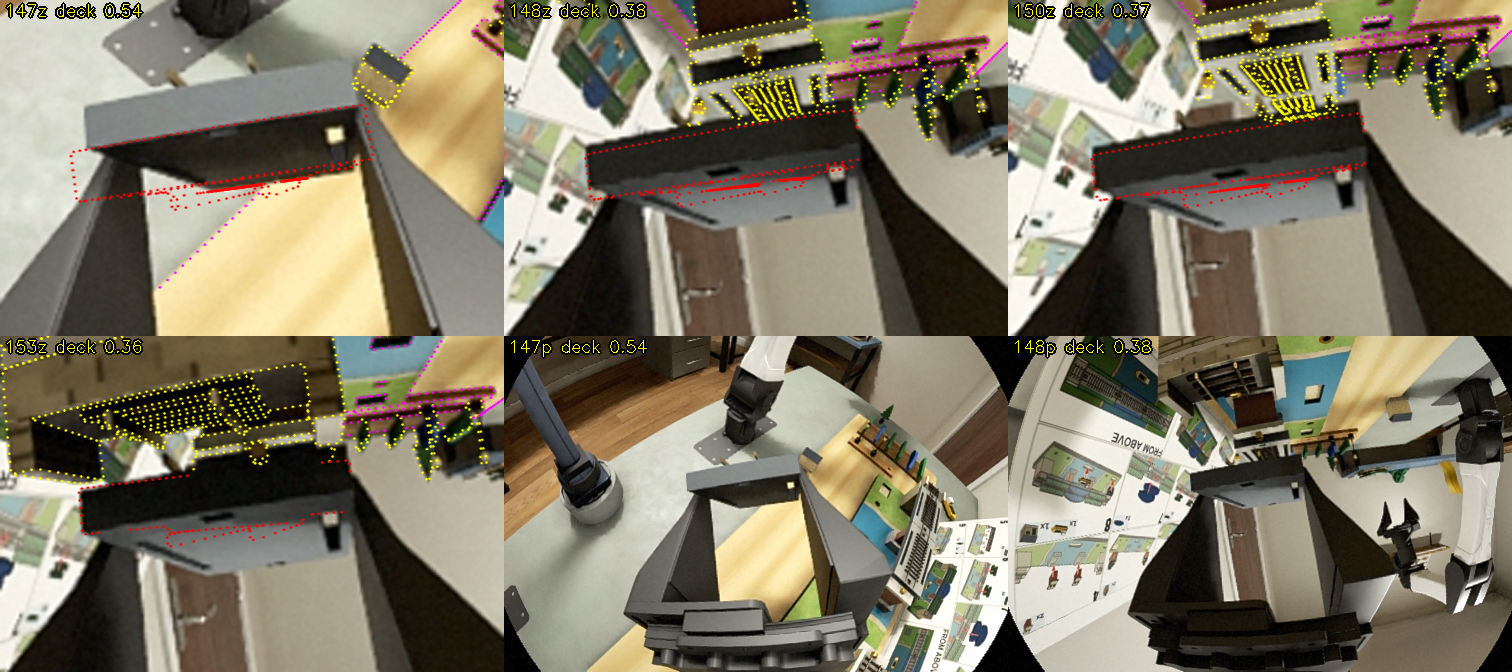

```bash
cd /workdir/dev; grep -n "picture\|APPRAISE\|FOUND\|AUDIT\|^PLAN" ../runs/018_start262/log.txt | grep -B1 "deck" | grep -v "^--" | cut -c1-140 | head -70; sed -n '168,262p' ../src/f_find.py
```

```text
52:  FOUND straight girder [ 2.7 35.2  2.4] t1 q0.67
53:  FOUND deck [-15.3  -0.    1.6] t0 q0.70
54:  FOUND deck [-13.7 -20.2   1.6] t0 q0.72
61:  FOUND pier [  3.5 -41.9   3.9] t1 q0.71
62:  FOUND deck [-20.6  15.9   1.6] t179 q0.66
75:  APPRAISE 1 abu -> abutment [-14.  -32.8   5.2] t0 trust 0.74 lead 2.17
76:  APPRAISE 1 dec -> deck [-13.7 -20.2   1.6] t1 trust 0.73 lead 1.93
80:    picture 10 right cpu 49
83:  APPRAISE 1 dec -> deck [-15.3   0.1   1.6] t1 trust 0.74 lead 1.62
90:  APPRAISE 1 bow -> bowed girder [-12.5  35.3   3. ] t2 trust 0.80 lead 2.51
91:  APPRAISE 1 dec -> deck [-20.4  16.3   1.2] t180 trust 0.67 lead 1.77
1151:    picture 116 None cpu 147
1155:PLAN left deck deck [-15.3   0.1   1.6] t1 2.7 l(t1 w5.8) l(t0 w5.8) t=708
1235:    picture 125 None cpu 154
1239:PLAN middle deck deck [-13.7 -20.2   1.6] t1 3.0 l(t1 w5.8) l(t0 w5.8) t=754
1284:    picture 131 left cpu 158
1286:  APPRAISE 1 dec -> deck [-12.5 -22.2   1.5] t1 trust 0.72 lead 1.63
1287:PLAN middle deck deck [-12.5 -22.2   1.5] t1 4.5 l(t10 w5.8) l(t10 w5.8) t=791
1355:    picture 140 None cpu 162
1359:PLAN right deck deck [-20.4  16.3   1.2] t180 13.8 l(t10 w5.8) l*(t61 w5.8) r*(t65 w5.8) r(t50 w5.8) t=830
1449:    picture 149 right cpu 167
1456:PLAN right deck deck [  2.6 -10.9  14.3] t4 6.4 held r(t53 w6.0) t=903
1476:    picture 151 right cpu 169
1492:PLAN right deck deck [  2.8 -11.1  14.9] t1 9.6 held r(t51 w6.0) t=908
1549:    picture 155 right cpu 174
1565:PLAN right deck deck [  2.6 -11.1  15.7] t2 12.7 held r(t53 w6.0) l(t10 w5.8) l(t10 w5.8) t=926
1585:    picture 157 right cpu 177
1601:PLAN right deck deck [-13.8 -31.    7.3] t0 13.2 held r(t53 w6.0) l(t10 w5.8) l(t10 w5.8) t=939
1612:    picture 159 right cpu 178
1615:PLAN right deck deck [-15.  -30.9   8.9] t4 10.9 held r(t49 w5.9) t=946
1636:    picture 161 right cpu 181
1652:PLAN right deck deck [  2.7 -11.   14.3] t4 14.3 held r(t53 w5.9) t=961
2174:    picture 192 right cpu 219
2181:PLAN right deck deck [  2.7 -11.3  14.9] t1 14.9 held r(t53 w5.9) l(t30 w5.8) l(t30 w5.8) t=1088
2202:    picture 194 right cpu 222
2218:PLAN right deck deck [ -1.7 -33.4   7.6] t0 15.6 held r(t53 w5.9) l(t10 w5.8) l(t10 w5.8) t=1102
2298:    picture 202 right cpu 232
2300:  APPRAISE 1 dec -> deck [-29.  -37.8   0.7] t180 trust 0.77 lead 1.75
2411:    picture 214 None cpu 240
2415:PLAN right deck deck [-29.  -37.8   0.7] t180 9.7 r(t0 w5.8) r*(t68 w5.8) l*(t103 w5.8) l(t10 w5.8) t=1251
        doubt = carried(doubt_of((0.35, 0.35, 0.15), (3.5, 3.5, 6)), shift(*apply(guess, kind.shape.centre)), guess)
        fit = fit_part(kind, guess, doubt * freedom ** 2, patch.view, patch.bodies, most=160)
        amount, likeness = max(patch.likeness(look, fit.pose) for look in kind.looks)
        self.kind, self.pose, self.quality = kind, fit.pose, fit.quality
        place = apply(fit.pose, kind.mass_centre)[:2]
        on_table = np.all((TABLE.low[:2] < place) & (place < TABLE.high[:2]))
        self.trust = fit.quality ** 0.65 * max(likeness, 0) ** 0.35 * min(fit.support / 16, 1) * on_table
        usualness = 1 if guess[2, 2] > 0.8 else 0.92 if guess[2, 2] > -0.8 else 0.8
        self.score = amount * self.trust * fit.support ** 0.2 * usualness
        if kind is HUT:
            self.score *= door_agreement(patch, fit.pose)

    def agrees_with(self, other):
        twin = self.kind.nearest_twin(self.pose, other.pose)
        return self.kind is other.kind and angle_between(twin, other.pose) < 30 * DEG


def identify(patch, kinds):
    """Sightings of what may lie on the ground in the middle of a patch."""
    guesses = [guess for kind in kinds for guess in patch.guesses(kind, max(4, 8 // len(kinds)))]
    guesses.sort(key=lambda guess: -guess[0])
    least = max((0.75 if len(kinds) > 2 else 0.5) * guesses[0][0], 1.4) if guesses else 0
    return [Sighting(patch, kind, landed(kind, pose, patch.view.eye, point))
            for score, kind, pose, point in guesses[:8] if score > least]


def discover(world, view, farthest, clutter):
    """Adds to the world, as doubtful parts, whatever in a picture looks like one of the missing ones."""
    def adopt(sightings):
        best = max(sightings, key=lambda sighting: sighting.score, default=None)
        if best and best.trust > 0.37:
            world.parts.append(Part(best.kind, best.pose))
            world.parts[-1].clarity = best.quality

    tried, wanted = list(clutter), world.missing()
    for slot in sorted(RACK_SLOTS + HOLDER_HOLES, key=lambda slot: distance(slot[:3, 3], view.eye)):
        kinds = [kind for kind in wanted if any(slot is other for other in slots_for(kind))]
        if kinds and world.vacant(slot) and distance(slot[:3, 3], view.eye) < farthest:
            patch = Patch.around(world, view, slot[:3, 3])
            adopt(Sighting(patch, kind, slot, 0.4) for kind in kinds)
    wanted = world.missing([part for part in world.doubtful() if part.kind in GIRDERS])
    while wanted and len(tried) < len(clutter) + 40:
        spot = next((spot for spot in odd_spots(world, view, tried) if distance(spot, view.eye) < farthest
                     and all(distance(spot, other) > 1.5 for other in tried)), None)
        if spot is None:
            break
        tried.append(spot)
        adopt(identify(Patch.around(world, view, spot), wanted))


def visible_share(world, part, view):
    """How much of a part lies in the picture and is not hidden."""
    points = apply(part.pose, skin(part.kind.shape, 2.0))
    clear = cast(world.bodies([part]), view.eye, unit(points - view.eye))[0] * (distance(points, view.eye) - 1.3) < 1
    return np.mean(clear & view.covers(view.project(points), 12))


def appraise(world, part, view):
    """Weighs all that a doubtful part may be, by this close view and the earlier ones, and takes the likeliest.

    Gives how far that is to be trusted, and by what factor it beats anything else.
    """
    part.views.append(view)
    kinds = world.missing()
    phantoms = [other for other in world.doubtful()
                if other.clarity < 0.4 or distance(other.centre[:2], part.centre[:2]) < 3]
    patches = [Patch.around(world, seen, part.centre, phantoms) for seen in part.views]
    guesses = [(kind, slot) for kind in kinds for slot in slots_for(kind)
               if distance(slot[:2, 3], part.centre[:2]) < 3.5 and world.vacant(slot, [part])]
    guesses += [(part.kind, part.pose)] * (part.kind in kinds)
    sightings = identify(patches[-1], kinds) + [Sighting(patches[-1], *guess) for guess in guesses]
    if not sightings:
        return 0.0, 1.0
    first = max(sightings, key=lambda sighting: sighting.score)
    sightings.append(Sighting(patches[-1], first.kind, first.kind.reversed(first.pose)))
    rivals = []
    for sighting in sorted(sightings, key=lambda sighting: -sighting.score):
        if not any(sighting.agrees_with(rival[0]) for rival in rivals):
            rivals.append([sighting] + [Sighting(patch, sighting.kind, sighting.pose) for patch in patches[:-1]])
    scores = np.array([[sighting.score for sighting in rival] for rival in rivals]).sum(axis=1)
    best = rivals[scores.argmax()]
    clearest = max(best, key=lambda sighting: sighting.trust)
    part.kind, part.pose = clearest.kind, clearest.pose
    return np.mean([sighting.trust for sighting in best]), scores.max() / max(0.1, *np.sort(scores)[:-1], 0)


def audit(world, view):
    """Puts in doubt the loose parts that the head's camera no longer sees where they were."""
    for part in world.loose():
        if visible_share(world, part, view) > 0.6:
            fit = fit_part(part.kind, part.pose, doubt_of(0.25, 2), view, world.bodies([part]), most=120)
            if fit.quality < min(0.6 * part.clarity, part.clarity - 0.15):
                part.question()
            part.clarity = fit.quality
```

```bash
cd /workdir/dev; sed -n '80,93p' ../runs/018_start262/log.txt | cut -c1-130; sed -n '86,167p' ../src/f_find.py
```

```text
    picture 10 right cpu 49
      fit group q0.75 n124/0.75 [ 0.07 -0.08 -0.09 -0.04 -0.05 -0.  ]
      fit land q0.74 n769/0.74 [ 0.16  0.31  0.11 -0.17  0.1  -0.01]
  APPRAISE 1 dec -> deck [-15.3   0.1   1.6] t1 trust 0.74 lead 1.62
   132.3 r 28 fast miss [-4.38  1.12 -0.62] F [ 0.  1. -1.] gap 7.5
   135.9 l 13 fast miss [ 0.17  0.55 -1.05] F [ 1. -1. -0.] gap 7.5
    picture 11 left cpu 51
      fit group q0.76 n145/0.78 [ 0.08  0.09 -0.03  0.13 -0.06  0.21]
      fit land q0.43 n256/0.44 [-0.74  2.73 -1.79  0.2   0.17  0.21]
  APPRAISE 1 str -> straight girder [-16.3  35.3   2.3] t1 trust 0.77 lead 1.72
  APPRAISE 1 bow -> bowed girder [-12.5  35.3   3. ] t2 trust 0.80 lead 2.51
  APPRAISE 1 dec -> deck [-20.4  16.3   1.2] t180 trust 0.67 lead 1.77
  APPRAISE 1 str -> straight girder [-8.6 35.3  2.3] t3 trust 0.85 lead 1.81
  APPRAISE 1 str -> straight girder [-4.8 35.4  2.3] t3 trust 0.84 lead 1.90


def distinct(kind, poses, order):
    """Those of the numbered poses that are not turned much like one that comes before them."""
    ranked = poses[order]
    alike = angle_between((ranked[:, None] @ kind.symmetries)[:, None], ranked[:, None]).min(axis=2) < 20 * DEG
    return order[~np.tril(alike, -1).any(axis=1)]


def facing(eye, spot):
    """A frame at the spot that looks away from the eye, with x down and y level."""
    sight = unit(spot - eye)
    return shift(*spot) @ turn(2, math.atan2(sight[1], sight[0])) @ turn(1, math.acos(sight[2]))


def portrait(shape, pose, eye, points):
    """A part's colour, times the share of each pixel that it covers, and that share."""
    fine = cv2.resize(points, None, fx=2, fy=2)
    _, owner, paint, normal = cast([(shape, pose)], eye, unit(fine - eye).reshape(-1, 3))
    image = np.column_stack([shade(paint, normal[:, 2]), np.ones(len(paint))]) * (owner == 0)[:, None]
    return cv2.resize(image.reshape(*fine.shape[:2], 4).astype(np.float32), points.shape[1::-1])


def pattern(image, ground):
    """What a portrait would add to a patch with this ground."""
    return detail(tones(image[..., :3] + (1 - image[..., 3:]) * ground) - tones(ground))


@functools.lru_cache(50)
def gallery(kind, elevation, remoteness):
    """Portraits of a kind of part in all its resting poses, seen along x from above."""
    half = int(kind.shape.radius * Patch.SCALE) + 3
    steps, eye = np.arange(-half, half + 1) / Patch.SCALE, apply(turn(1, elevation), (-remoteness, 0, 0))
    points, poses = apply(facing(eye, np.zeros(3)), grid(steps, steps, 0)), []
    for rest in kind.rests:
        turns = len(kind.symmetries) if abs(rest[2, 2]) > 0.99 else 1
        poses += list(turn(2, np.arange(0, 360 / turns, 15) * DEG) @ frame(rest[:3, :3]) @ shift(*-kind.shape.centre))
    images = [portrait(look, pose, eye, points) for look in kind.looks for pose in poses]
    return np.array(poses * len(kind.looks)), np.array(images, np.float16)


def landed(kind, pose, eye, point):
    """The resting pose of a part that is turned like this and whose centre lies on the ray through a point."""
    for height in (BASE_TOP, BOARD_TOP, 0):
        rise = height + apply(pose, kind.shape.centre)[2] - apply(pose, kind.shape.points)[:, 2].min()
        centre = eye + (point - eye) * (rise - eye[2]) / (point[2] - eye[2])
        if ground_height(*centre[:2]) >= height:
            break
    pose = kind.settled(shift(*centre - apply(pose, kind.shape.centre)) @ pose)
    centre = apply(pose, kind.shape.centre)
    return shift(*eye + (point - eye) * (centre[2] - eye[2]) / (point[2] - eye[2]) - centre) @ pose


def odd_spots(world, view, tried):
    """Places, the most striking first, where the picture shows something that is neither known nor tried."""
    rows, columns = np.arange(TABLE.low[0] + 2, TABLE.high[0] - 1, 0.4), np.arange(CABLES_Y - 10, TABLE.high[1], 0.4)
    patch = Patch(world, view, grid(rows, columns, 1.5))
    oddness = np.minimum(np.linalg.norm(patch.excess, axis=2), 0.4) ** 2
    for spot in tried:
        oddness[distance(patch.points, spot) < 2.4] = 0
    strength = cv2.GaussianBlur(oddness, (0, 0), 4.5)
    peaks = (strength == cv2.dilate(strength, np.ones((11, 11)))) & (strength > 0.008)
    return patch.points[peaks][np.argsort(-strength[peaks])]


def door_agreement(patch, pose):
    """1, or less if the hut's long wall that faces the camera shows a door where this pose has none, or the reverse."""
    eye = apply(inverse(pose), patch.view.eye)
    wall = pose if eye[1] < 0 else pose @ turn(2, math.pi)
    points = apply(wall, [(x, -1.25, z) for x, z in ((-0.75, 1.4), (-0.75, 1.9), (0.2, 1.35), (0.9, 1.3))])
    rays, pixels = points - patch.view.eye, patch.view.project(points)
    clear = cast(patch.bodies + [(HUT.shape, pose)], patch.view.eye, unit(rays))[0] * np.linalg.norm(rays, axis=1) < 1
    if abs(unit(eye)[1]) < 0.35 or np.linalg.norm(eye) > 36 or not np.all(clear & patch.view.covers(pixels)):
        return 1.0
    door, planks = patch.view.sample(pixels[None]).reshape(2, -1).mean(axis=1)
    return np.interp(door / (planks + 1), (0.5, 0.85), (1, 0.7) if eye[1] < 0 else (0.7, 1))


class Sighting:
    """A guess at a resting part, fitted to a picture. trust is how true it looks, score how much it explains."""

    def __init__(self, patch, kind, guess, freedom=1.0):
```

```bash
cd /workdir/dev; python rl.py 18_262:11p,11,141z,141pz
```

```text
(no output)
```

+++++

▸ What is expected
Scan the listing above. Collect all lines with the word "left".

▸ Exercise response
1155:PLAN left deck deck [-15.3   0.1   1.6] t1 2.7 l(t1 w5.8) l(t0 w5.8) t=708
1284:    picture 131 left cpu 158
    picture 11 left cpu 51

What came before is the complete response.